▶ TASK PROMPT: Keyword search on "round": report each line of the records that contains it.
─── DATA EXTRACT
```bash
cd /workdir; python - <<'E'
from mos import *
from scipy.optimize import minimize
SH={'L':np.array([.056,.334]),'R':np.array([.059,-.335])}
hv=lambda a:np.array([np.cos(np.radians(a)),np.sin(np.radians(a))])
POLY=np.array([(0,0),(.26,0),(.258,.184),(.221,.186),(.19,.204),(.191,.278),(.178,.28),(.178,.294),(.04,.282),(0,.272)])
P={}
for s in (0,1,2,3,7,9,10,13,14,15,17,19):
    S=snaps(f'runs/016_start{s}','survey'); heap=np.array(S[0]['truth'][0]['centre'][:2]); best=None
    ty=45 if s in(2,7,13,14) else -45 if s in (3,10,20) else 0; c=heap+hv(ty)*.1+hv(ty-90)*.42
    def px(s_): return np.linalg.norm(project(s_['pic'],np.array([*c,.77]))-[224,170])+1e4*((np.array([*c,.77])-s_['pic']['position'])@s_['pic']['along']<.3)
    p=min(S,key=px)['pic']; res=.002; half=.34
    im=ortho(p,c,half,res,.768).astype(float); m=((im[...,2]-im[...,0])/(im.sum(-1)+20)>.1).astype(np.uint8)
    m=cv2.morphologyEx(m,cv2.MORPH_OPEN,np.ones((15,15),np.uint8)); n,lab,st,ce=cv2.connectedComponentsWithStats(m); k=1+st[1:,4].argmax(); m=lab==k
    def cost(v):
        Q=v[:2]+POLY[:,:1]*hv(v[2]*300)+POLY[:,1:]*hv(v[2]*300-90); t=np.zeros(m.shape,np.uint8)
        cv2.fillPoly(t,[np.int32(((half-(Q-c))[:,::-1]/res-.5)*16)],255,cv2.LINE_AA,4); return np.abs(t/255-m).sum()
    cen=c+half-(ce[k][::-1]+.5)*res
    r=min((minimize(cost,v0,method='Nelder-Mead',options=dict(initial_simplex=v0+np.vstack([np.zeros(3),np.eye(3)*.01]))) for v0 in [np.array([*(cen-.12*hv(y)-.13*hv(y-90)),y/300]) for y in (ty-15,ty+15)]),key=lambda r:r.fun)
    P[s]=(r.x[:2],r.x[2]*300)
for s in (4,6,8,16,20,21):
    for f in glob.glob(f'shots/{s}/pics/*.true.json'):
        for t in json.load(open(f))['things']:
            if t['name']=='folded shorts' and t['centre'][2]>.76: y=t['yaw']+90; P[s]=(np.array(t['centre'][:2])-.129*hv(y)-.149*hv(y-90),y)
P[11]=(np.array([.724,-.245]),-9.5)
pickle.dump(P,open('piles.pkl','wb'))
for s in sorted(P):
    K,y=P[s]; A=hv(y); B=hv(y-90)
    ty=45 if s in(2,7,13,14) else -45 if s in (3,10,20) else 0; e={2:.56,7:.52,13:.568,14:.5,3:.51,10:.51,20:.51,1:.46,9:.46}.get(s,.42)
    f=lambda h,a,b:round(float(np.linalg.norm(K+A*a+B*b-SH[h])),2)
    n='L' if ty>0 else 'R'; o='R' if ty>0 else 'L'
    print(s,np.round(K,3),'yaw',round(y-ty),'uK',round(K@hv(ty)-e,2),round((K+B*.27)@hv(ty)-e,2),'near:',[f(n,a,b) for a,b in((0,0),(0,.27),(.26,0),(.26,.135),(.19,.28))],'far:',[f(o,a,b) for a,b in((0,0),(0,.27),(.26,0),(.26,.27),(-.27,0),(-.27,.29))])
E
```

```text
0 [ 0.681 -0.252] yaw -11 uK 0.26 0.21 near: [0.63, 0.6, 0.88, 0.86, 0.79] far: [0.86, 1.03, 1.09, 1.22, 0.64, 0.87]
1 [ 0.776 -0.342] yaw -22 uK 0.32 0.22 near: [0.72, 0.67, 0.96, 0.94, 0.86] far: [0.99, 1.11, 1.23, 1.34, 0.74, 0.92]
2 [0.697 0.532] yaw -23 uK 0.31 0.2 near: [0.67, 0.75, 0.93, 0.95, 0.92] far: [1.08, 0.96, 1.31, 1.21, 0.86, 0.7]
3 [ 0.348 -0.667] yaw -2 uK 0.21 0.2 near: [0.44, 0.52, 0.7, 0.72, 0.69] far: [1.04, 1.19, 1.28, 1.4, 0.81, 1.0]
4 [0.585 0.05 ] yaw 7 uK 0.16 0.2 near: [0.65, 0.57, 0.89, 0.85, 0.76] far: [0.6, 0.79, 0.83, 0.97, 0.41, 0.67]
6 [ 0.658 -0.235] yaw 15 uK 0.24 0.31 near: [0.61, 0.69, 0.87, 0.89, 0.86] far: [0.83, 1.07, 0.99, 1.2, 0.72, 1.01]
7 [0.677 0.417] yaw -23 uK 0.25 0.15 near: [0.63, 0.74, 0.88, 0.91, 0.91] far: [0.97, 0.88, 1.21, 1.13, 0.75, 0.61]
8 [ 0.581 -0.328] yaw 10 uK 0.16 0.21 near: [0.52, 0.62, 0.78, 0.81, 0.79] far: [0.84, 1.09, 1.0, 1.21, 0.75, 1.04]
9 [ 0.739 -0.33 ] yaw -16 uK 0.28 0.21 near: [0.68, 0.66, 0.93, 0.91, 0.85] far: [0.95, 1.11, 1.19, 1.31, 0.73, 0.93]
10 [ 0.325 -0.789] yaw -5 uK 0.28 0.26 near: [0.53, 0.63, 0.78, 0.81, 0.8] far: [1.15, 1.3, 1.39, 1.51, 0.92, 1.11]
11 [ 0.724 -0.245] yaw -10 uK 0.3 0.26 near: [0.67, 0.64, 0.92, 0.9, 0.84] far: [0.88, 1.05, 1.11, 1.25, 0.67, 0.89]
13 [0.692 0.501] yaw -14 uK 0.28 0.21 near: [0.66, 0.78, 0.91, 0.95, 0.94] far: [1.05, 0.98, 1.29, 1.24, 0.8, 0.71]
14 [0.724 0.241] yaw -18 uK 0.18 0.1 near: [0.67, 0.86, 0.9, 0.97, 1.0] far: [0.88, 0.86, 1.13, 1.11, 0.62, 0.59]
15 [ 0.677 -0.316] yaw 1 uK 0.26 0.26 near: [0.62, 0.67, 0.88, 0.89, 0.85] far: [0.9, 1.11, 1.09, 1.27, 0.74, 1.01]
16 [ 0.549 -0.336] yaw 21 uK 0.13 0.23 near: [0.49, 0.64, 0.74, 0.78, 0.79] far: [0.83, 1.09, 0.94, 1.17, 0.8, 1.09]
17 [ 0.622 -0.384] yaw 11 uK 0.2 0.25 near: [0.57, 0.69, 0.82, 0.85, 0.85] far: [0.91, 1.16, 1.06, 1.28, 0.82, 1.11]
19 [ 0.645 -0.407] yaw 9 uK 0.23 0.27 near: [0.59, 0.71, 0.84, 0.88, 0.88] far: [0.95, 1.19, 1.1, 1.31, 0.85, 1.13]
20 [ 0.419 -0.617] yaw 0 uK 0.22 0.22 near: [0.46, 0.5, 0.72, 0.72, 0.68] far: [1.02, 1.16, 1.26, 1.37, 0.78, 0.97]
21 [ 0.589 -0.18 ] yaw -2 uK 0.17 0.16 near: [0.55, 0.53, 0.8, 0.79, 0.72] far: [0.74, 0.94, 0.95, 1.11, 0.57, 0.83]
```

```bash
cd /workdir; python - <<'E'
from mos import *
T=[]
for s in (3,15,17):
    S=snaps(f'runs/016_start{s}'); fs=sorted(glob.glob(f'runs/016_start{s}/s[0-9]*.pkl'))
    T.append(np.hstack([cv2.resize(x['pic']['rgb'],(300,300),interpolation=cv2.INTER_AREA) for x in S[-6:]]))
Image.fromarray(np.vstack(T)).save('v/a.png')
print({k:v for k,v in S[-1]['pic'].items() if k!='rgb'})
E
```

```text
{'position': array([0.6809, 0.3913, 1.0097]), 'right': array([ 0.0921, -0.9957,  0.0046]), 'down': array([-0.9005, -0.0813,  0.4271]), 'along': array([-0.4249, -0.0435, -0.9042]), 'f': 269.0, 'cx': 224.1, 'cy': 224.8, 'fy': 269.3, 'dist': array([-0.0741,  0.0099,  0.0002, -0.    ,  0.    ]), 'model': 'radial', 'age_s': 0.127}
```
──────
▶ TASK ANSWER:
    f=lambda h,a,b:round(float(np.linalg.norm(K+A*a+B*b-SH[h])),2)
    print(s,np.round(K,3),'yaw',round(y-ty),'uK',round(K@hv(ty)-e,2),round((K+B*.27)@hv(ty)-e,2),'near:',[f(n,a,b) for a,b in((0,0),(0,.27),(.26,0),(.26,.135),(.19,.28))],'far:',[f(o,a,b) for a,b in((0,0),(0,.27),(.26,0),(.26,.27),(-.27,0),(-.27,.29))])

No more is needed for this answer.